2. Laporan pandangan mata dalam ayat 32-33 (bnd. Mrk 15:28) merupakan gema dari Yes 53:12 --- “ia terhitung di antara pemberontak-pemberontak . . . dan berdoa untuk pemberontak-pemberontak”. Sedangkan doa Yesus seperti yang terdapat dalam ayat 34 dapat dianggap sebagai ucapan asli dari mulut Yesus sendiri (ipsissima verba) berdasarkan paralel-nya dengan ucapan Stefanus (Kis 7:60), ketika akan dihukum mati.

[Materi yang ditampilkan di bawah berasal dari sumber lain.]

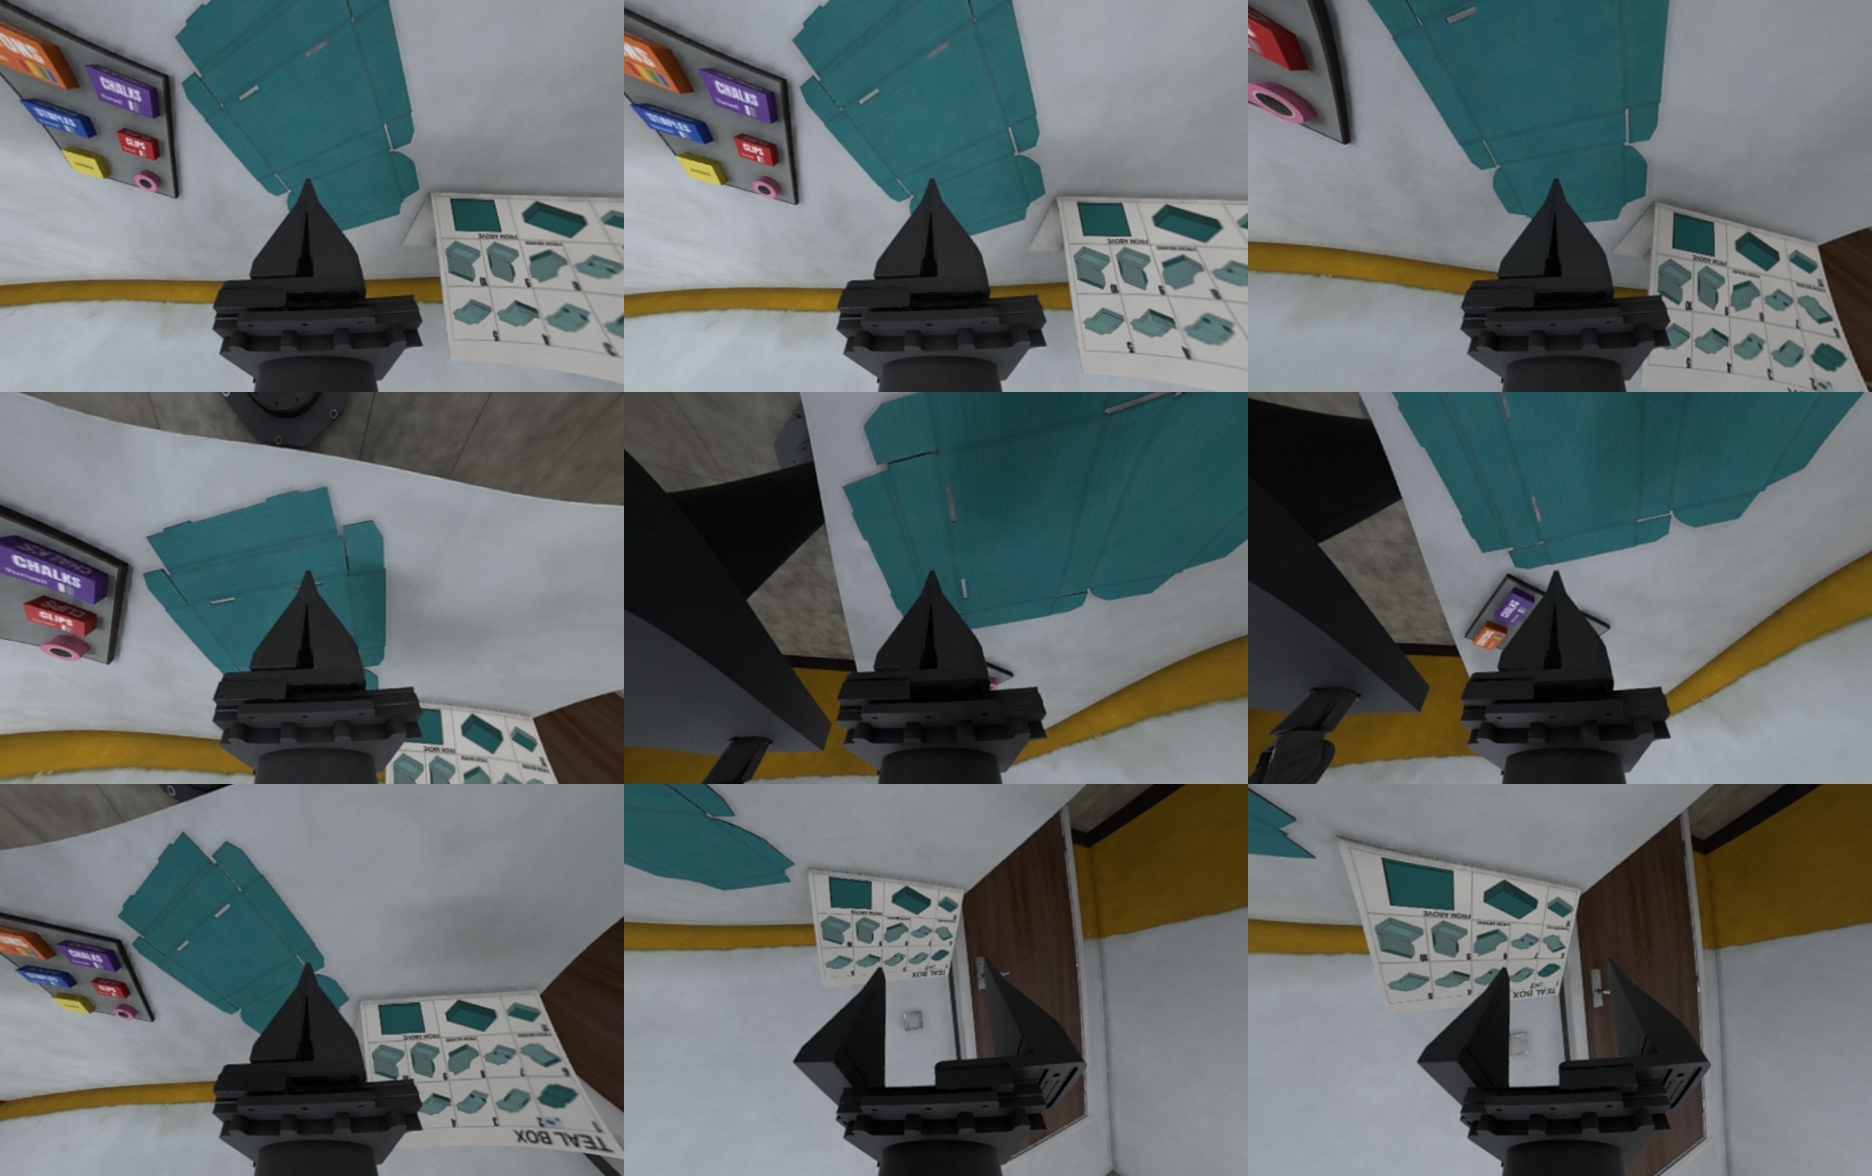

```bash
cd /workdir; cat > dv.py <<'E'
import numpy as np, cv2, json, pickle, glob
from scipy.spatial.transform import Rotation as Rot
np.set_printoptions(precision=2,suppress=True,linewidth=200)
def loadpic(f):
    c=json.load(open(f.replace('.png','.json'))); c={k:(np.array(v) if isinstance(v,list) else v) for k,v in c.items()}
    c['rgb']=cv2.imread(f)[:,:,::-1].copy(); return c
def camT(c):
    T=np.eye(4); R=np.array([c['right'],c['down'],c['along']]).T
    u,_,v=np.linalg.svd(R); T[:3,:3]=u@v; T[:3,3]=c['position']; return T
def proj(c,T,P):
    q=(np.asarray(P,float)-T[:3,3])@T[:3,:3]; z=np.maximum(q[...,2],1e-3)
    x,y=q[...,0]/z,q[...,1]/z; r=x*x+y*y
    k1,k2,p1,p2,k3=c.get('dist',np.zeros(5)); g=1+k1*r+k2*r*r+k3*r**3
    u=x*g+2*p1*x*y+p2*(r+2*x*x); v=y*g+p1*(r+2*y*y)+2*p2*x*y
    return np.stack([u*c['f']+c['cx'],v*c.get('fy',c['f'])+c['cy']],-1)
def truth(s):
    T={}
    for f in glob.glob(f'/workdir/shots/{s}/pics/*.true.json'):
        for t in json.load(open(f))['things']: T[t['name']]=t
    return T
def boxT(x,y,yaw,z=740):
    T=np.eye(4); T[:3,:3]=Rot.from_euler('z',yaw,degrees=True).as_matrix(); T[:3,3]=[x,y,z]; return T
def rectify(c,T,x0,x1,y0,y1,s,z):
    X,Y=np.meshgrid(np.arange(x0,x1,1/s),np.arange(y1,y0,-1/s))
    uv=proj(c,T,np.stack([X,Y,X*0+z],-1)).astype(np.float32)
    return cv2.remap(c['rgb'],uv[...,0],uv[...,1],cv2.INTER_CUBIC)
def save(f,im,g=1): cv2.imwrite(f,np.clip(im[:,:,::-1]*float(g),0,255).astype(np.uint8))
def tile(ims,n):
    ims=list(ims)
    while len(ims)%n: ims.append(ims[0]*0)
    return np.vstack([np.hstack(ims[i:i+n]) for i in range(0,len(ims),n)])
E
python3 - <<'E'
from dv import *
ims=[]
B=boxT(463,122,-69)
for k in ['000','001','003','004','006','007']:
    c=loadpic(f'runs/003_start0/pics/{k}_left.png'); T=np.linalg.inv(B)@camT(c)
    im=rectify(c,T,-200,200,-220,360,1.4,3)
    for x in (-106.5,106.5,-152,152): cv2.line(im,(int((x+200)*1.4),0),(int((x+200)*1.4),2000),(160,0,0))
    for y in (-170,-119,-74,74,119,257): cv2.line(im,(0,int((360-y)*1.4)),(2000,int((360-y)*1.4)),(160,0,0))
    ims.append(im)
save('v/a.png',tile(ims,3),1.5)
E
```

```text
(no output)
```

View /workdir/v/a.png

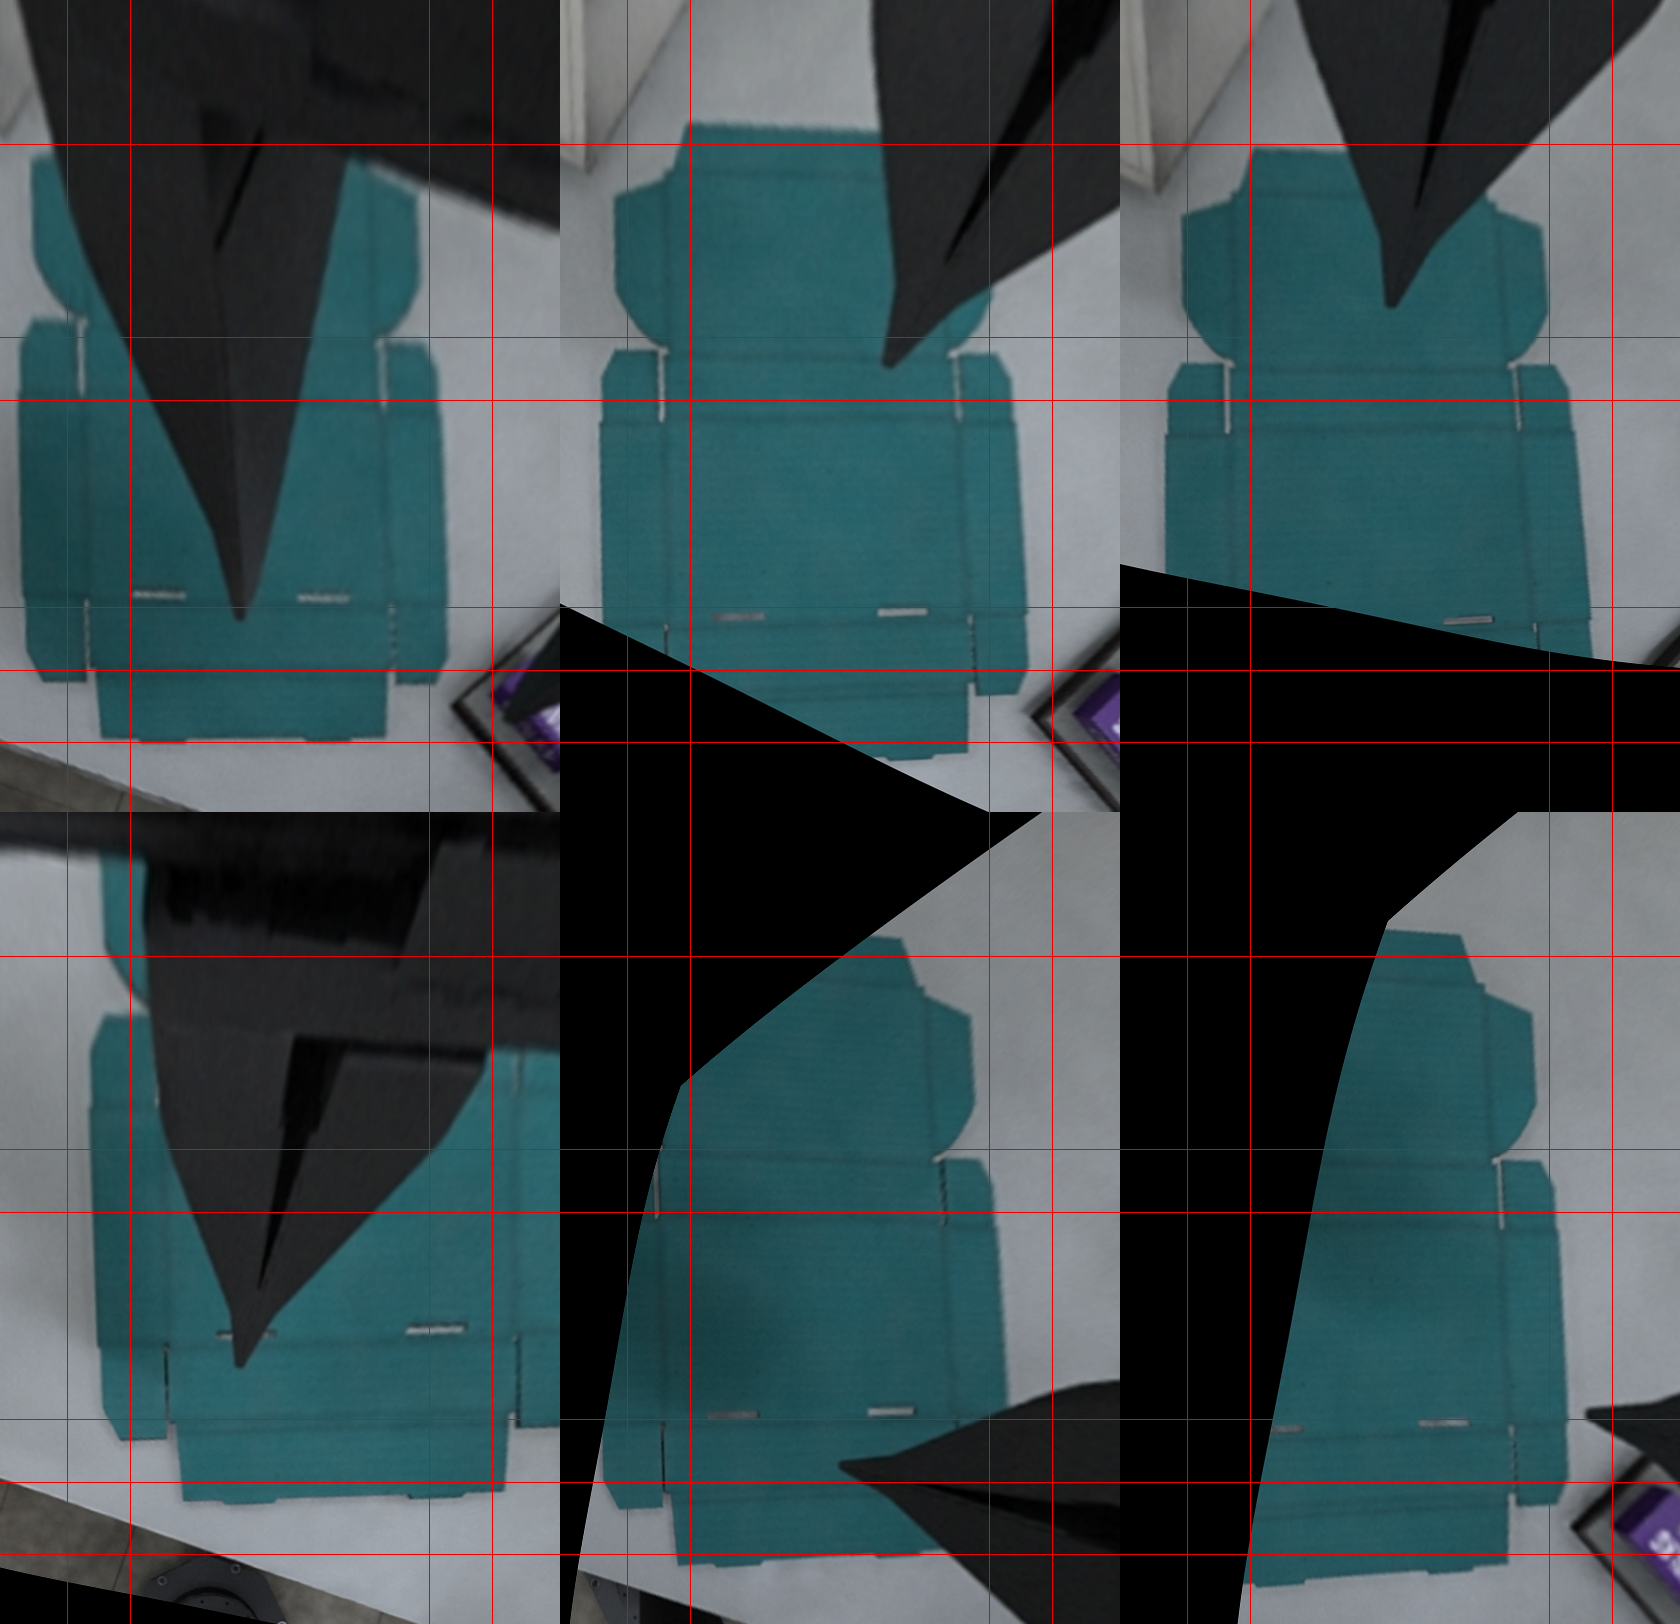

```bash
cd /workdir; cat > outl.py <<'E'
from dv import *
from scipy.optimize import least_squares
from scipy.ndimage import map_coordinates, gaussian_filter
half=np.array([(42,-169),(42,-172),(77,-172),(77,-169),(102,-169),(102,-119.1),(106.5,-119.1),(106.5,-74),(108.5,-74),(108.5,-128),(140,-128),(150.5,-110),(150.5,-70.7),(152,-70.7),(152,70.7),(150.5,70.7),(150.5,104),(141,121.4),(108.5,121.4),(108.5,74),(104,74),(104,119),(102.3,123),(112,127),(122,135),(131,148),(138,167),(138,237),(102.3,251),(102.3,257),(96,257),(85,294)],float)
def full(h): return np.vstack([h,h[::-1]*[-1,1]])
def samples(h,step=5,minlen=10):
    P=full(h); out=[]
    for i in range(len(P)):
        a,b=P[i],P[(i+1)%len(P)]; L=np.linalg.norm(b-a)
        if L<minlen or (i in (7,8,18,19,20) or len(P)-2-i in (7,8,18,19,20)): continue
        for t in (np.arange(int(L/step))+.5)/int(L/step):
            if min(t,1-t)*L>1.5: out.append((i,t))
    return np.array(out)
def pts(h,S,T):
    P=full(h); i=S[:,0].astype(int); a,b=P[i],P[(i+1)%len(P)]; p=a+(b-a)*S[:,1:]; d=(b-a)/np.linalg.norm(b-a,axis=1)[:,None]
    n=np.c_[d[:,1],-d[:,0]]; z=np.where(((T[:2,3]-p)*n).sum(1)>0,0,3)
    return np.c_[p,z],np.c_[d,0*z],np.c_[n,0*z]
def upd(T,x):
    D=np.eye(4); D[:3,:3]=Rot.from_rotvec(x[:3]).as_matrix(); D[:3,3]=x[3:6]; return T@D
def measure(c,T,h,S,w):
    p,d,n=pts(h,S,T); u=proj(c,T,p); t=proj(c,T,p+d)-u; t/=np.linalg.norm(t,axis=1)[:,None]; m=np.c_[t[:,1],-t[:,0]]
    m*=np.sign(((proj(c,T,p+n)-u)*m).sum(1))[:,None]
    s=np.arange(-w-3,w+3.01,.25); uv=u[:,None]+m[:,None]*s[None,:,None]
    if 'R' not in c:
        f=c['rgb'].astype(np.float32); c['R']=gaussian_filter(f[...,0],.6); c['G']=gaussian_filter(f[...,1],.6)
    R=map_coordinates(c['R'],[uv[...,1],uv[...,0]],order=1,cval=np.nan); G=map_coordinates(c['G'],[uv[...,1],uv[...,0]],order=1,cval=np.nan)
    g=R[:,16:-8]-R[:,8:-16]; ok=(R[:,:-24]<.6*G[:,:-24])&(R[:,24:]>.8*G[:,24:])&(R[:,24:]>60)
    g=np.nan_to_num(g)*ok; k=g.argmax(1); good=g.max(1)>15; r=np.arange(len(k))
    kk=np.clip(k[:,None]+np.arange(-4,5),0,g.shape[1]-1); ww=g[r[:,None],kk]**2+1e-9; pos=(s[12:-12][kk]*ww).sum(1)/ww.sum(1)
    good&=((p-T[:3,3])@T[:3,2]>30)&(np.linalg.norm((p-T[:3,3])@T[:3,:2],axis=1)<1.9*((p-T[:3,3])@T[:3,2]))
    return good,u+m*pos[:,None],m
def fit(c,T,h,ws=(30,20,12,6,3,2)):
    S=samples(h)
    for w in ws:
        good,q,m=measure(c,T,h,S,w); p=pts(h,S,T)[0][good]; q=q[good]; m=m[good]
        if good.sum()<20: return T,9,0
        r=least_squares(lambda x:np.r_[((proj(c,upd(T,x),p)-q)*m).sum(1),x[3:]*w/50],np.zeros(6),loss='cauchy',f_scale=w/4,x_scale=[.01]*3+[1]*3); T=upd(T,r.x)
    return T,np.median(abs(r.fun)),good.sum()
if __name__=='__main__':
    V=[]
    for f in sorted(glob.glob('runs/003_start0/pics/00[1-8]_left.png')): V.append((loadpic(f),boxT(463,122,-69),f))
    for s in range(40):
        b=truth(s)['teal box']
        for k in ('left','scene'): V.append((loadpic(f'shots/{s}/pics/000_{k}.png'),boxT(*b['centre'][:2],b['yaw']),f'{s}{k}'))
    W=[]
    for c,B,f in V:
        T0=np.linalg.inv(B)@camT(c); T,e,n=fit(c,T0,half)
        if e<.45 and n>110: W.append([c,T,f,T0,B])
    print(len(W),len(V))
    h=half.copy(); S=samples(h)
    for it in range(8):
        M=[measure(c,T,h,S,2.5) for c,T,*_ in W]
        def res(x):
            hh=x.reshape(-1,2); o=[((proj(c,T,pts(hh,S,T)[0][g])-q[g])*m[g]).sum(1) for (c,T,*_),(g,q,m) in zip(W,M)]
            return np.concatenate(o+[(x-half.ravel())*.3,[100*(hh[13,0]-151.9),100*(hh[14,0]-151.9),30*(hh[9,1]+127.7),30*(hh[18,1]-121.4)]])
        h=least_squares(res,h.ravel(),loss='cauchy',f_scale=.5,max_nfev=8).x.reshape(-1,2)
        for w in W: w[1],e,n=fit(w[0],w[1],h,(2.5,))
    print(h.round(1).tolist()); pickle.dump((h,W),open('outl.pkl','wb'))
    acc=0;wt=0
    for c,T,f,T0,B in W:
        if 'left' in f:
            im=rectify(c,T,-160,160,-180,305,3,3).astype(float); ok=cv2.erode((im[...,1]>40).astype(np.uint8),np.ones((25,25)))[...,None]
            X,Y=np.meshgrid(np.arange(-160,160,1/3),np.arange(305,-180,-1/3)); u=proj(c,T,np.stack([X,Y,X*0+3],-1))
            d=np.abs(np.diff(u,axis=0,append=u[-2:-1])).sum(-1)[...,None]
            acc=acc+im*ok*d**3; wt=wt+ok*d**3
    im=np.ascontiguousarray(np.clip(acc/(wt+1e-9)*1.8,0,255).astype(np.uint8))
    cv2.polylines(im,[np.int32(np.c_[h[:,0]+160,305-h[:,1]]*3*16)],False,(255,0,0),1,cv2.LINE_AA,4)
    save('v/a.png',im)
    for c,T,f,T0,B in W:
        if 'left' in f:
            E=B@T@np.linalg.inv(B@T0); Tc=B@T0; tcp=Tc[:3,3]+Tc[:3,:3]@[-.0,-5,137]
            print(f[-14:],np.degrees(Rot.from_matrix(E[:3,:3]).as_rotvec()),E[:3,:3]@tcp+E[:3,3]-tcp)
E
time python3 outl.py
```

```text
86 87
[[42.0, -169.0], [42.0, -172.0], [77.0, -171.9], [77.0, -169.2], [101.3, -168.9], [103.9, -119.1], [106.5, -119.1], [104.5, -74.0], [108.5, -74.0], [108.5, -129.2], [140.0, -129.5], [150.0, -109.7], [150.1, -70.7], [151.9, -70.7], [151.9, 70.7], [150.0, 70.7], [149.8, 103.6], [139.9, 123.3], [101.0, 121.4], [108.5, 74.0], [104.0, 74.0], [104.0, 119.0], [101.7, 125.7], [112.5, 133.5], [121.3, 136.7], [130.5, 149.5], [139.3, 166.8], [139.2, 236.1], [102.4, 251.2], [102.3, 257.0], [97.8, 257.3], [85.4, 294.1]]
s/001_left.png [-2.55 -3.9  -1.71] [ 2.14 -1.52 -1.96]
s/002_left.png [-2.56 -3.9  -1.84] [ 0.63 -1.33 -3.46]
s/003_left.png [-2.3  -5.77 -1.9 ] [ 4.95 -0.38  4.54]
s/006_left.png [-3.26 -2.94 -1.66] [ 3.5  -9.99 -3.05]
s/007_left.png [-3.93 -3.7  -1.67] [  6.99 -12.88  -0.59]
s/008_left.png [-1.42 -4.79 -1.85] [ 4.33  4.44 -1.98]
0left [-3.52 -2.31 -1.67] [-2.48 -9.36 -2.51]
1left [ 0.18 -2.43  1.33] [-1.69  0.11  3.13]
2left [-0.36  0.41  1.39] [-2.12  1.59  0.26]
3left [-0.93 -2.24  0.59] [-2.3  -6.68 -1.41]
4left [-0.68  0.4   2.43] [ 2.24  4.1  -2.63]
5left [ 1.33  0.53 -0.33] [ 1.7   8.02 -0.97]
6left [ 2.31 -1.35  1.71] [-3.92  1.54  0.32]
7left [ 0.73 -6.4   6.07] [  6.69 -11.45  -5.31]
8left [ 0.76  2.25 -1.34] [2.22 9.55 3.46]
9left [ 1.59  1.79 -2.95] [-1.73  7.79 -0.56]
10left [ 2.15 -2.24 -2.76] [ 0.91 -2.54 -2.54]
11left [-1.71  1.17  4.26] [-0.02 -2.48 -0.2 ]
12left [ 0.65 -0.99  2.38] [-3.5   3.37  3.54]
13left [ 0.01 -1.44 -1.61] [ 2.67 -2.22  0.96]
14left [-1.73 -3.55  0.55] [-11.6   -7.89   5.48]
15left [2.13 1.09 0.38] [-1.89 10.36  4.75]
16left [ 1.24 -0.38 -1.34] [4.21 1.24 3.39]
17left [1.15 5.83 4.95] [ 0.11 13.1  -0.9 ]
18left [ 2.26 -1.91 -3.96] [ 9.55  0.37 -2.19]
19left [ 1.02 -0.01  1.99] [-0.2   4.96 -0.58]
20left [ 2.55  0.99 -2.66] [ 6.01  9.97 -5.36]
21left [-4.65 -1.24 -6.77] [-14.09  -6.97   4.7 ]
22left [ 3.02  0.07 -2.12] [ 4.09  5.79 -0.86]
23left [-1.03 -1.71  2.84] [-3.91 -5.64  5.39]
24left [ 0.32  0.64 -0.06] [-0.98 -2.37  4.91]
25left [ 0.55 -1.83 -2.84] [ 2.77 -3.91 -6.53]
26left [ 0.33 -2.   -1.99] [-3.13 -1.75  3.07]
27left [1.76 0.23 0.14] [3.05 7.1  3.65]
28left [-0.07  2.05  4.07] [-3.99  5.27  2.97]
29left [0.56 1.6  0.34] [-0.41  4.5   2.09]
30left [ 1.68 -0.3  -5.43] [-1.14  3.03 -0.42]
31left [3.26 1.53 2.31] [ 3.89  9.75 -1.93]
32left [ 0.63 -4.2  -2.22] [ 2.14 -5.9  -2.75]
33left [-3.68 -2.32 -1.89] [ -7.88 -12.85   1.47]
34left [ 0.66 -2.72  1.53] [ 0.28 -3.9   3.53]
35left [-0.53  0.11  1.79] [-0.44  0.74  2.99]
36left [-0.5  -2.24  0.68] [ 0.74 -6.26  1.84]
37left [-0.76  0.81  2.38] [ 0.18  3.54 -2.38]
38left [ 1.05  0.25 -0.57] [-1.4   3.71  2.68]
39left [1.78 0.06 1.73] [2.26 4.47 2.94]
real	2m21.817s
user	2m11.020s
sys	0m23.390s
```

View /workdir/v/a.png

3. Sebagai ucapan Yesus yang pertama dari kayu salib (ayat 34), doa ini diucapkan demi kepentingan musuh-musuhNya. Informasi: KebutuhanNya sendiri bersifat jasmani dan adalah nisbi artinya, berlangsung sementara saja, sedangkan kebutuhan pokok regu serdadu, para penonton yang hanya ingin tahu itu saja dan pemimpin-pemimpin agama itu bersifat rohani, dan karena itu keadaannya jauh lebih parah. Regu serdadu itu hanya mentaati perintah atasan mereka dan tugas menyalib- kan orang sudah menjadi pekerjaan yang rutin, tetapi tindakan apakah yang akan mereka ambil, seandainya mereka tahu siapa sebenarnya korban yang di tengah kedua salib itu? Apakah mereka akan menolak perintah atasan mereka dengan mempertaruhkan jiwa mereka sedemikian rupa sehingga mereka sendiri akan disalibkan juga? Orang banyak yang dulu berteriak “Salibkan Dia”, mungkin tidak, mereka juga belum sadar akan kejahatan yang sedang berlangsung di hadapan mereka. Barangkali yang paling sulit diampuni ialah para penguasa Yahudi dan Romawi. Mereka masing-masing yakin bahwa mereka mempertahankan hukum negara atau hukum Allah dan karena itu merasa benar dalam tindakan mereka. Meskipun begitu, Yesus memohon supaya Allah mengampuni mereka juga [kutipan dari Robert R. Boehlke, Siapakah Yesus Sebenarnya? (Jakarta: BPK-GM, 1991), hlm. 94].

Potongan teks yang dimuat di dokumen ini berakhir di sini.